Strip away crass commercialisation and that was what Hallowe’en and the days which follow once did for Christianity

There is little doubt that the narrow commercialised interpretation of Hallowe’en has gathered momentum over the last decade or two. You can now buy a dizzying array of Hallowe’en decorations from faux-fur pumpkins through glow-in-the-dark plastic skeletons to tableware decorated with bats.

This miasma of opportunities to spend money is a recent phenomenon, and you can view it as another grotesque element of consumer society or harmless fun, according to your taste. But we should not let it obscure the fact that Hallowe’en has been with us for many centuries, and, even as religious observance is waning in the West, may still tell us something important about ourselves.

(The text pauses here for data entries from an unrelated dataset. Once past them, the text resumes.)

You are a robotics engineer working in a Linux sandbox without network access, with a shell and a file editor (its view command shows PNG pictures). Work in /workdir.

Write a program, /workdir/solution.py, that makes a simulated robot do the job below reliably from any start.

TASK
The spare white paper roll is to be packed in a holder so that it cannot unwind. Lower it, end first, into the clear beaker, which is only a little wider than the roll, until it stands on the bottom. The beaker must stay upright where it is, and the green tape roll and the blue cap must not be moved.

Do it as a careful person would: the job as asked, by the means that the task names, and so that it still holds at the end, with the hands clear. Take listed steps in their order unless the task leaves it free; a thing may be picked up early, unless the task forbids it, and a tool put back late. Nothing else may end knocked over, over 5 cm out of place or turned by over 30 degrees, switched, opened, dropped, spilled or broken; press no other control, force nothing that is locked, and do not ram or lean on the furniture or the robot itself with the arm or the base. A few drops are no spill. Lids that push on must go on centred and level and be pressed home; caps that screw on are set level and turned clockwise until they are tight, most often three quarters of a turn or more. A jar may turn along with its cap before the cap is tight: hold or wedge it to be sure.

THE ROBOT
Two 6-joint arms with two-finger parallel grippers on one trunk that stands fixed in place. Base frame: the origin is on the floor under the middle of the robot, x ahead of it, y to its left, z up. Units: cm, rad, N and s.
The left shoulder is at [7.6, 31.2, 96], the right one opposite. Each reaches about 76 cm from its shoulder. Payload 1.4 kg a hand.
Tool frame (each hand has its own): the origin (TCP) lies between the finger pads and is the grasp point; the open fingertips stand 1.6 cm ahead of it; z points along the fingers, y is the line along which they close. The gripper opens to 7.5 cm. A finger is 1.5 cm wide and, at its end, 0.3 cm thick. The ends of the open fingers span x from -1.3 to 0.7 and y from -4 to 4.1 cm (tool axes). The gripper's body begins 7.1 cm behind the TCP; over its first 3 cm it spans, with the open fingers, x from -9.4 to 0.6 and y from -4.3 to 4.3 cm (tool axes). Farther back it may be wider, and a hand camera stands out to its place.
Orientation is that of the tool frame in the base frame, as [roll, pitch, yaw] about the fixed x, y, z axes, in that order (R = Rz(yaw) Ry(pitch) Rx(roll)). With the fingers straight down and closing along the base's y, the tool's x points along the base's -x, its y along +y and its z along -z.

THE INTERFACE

November 1 is All Saints’ Day or All Hallows’ Day, a Christian solemnity which honours all the saints of the Church, known and unknown. It has been celebrated on that date since at least the 9th century AD, when Pope Gregory IV extended to the whole Church a feast which was already decades, perhaps centuries, old. It was popular in Ireland and Northumbria, and the influence of Alcuin of York, who became a close adviser of the Emperor Charlemagne, led to its observance across the Carolingian Empire.

From the very beginning, the commemoration of All Saints’ Day on November 1, like many holy days, included a vigil the previous evening. In an unusual example of etymological influence, it was Lowland Scots which was the source of ‘even’ contracted to ‘e’en’ for the evening before a celebration; so October 31 became All Hallows’ E’en and thence Hallowe’en.

For nearly a thousand years, the triduum or three days of Allhallowtide – Hallowe’en, All Hallows’ Day and All Souls’ Day, from October 31 to November 2 – has been a solemn time in the calendar, when Christians remember and pray for the souls of the departed, especially honouring saints and martyrs. But the essential element in its mediaeval imagining was that it was to its core a mutual observance.

Allhallowtide was, and for some still is, a powerful illustration of the intimate spiritual bonds between the living and the dead, a relationship which connected the Church triumphant, those in Heaven, with the living as the Church militant and the dead of the Church penitent. Christians prayed for souls in purgatory to speed the process of purification and their eventual passage to Heaven; but they also offered intercessory prayers to the saints who could help those on earth through their access to the treasury of all merit, the accumulated and inexhaustible good works of Christ and others.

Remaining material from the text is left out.